In other words, it may be scummy, but it’s okay  to deceive voters because everyone does it.


Ethics legislation in the 2014 Session

It took the Utah House of Representatives $4 million and a special investigator to make public the Swallow campaign’s shenanigans public, so it was no surprise that a bevy of bills addressing the problem would be introduced and passed during the recent 2014 Utah legislative session.

  • HB246 made significant reforms to campaign and government ethics, including fines for not reporting campaign contributions on time, tighter deadlines for reporting contributions closer to the date of the election, increased rules regarding lobbyists, and increased disclosures of campaign finances.
  • HB394, according to the Salt Lake Tribune, requires “candidates to itemize how money from their campaign account is spent rather than being able to make lump-sum payments to consultants (as has become the practice for many campaigns) or credit-card companies for expenses.
  • HB390 makes obstruction of a legislative investigation a crime.

Another bill, SB97, which would have taken up the issue of “dark consulting,” where “lobbyists quietly help elect legislators in quick mid-term campaigns to replace members who resign,” according to a Trib article on the bill, failed in the House on the closing night of the Utah Legislative Session.

Time will tell if the bills are enough. We’ve already seen “dark money” rear its head this year, and rumors are swirling among political insiders of more dark money gathering to attack targeted races.


Holly Richardson attacked with derogatory and unattributed signs

Holly Richardson dark signs 1
On the day Holly Richardson announced her intention to run for House District 57, unattributed signs appeared in her neighborhood slandering and attacking her.

In the latter half of 2013, Holly Richardson announced her intention to challenge the current Utah House District Representative, Brian Greene, for the seat. A long time activist, blogger, midwife, mother to twenty plus children, and former state representative, Richardson soon found herself under attack by unknown parties.  As it appeared in Paul Rolly’s Salt Lake Tribune column:

The day when former legislator Holly Richardson kicked off her campaign to run again for House District 57, a couple of ominous signs popped up in her neighborhood.

One crudely designed sign read: “Holly Richardson. Quitter. Liar.” The other contained a slur below her name.

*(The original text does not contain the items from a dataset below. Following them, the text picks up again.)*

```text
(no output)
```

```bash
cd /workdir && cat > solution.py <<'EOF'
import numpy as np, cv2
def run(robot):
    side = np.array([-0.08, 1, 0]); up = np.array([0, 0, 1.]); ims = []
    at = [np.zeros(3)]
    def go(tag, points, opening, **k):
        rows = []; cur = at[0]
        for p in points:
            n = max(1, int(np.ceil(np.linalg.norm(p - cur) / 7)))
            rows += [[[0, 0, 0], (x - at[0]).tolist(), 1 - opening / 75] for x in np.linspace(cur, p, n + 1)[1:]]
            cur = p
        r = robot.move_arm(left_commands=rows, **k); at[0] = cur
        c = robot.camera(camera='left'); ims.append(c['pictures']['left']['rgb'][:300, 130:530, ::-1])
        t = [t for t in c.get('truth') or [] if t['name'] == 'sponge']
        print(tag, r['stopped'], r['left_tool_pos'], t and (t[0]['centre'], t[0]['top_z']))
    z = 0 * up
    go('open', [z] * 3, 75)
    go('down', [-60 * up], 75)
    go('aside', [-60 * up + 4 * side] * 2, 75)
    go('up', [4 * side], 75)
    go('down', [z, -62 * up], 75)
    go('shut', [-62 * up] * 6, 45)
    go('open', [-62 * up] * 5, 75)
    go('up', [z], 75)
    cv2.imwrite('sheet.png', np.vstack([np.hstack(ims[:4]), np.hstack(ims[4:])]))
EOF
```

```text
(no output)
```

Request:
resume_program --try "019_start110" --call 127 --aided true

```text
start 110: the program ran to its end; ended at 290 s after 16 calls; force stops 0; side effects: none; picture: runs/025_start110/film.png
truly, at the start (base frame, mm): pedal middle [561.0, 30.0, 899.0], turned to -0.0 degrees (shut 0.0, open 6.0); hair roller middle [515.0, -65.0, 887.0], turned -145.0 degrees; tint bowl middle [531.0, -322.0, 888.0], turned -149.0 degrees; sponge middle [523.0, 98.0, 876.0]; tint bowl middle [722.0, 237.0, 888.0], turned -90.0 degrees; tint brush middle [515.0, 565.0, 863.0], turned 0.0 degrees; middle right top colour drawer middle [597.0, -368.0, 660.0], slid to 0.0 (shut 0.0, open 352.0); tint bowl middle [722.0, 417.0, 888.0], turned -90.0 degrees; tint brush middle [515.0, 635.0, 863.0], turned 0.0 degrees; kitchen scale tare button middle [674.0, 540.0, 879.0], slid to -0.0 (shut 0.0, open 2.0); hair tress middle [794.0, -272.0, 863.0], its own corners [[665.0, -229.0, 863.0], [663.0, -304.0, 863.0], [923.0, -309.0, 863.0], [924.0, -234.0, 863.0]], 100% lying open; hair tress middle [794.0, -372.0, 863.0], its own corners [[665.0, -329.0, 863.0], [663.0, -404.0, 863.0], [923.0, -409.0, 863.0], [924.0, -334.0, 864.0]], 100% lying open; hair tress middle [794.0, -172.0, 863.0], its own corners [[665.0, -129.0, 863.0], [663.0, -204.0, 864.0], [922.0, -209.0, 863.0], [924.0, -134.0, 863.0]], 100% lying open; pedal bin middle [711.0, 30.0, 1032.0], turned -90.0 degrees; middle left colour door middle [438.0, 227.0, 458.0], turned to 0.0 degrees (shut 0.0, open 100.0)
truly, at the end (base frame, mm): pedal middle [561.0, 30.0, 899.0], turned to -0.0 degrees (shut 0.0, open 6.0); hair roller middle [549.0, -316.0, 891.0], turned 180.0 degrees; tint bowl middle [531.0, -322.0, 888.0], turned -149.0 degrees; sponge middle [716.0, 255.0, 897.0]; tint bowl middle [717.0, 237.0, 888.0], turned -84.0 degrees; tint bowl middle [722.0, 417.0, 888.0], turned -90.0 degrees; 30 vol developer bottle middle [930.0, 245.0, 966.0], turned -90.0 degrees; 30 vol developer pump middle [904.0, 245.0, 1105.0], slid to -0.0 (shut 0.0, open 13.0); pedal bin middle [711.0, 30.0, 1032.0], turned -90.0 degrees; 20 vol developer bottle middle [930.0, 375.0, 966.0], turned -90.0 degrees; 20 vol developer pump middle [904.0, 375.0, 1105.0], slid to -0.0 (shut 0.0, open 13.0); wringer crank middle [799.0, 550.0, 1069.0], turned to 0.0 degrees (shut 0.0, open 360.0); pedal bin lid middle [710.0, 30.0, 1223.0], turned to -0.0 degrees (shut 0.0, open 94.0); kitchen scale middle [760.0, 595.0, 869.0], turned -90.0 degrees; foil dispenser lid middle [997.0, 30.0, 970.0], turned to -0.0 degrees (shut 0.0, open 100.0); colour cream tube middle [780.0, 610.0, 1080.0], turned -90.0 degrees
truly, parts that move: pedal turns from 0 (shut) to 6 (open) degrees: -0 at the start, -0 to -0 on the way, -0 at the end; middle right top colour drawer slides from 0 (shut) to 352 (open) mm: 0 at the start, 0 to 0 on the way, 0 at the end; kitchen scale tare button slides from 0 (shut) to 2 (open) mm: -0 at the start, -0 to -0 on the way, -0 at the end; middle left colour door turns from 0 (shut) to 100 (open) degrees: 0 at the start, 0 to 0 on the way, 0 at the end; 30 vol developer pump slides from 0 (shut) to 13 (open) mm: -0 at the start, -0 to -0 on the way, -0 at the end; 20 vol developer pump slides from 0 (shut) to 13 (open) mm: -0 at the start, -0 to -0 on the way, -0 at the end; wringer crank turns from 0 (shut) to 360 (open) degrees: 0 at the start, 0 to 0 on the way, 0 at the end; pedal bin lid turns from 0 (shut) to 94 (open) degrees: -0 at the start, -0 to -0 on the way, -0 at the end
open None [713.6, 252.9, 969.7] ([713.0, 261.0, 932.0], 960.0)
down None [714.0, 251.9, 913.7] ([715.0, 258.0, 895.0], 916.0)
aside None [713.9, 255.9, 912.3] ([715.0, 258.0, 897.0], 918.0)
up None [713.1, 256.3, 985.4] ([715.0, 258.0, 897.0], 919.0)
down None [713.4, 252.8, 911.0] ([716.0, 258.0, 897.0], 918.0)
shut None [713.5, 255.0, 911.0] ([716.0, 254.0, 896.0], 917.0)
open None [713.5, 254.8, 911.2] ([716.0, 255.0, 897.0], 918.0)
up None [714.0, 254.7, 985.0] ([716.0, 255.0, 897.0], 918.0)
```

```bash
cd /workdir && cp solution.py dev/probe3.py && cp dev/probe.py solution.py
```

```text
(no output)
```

The signs were placed at an intersection leading into Richardson’s Pleasant Grove neighborhood and on the lawn of the reception center where she staged her campaign kicked off. They were taken down shortly after they were noticed.

Both signs were similar to the now-infamous attacks against former Rep. Brad Daw, R-Orem, who was pilloried in campaign fliers from a phony front group that hid its donors.

The assault on Daw prompted a number of lawmakers to call for reforms and more transparency in campaigns. Richardson has been an outspoken critic of so-called “dark money” campaigns.

The signs that Rolly does not mention–the one with the slur–were far worse, not to mention far less credible. Greene doesn’t appear to have anything to do with the signs, and Richardson laughed them off when asked about them.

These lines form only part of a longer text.